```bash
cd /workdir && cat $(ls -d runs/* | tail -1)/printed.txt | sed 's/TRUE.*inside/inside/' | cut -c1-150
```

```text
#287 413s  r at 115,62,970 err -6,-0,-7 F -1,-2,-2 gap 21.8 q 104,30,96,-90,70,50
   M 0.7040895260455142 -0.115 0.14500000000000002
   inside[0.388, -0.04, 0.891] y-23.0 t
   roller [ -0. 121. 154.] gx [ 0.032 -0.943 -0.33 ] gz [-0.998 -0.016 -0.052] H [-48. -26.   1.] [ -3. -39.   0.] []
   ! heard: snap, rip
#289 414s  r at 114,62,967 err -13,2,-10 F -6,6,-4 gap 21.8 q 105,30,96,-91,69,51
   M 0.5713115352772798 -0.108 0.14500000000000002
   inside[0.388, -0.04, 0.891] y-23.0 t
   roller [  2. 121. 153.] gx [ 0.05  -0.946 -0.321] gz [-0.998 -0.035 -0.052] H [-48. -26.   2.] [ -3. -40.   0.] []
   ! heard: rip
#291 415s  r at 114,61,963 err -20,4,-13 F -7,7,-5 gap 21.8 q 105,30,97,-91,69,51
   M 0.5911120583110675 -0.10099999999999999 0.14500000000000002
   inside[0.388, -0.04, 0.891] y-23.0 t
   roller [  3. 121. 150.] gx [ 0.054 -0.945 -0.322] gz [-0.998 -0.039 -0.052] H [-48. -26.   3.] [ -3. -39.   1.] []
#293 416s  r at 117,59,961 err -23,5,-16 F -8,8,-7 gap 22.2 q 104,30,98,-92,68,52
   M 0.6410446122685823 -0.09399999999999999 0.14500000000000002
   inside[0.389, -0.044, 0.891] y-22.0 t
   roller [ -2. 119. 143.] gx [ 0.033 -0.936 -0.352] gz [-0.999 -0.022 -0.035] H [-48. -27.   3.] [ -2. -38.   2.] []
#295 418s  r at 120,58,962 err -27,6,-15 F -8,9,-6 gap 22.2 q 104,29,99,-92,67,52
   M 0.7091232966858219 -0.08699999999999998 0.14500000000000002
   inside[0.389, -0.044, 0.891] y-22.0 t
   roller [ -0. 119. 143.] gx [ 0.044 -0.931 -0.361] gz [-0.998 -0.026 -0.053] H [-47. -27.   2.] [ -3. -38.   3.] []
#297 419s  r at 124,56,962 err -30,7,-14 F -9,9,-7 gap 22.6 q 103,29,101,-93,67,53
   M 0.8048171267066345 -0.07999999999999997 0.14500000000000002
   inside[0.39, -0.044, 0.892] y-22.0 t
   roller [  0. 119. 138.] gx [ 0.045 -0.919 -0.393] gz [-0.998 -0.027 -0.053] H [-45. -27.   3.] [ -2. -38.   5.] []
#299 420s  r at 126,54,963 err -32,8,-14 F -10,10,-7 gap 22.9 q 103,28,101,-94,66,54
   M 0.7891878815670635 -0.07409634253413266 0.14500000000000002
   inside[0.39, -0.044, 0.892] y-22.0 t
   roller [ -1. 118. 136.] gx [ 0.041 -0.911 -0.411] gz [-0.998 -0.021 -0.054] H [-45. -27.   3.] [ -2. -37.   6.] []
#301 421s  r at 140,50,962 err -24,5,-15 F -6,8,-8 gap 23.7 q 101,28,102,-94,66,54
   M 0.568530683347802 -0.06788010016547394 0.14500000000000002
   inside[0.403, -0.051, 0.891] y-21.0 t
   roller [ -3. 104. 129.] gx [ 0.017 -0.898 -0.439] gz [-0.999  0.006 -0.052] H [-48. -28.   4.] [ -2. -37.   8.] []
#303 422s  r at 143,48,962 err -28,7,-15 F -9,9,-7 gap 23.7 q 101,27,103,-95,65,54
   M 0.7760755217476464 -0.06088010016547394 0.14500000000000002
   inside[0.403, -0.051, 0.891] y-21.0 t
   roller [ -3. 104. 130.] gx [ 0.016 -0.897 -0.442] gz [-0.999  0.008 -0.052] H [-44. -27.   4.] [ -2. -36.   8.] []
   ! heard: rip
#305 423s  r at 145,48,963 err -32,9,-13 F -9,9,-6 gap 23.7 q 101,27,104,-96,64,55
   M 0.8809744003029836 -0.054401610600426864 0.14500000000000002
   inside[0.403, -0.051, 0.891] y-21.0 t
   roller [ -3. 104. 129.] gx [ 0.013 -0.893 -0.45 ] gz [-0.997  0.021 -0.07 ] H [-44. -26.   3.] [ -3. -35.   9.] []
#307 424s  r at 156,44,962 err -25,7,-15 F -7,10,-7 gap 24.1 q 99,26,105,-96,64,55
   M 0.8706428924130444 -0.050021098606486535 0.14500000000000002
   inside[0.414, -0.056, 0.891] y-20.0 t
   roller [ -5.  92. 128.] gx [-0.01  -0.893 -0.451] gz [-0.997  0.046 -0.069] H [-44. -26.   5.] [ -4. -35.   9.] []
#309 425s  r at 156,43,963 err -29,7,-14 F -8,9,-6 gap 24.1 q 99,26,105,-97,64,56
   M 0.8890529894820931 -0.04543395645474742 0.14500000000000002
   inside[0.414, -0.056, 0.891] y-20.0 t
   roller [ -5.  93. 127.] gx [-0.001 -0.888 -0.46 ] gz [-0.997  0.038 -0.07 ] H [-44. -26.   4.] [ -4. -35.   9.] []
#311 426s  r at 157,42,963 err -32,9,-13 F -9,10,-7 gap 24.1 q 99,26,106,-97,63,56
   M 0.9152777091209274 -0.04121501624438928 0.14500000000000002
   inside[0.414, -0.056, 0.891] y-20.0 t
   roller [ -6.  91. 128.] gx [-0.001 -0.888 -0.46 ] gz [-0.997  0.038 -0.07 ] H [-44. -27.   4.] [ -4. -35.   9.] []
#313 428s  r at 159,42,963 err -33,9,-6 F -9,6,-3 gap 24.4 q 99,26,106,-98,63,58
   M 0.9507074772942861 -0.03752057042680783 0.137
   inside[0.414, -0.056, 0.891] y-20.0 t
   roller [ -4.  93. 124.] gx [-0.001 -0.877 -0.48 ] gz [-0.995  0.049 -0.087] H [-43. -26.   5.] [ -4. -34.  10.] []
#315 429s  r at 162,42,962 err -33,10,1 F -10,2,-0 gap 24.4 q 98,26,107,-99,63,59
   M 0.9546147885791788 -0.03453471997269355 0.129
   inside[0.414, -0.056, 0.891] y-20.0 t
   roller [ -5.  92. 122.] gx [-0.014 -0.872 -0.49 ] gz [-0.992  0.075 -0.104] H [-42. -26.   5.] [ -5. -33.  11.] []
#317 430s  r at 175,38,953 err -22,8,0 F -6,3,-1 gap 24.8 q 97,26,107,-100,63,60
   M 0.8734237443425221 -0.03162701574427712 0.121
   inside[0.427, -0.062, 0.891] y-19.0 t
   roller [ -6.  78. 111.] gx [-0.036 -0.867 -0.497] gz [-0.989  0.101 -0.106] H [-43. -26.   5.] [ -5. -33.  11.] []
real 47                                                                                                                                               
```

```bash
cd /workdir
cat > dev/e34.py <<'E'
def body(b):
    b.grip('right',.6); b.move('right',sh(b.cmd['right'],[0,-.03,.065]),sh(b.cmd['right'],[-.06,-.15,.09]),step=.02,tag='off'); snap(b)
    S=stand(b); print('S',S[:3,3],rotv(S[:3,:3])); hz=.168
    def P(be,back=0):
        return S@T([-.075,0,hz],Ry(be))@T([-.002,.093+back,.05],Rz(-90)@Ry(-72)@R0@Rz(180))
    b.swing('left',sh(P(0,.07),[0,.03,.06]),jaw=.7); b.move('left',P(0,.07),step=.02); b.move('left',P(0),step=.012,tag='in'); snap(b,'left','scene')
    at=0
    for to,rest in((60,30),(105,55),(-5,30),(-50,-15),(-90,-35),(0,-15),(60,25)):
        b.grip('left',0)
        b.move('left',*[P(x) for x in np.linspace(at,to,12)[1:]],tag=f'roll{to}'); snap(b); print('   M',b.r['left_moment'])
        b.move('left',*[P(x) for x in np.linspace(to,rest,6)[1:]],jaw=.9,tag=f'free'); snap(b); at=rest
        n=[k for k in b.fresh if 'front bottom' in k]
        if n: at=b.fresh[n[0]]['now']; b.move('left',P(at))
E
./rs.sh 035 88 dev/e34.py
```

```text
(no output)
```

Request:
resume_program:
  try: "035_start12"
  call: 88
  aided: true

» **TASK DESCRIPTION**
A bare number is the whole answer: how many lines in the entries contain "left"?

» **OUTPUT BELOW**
5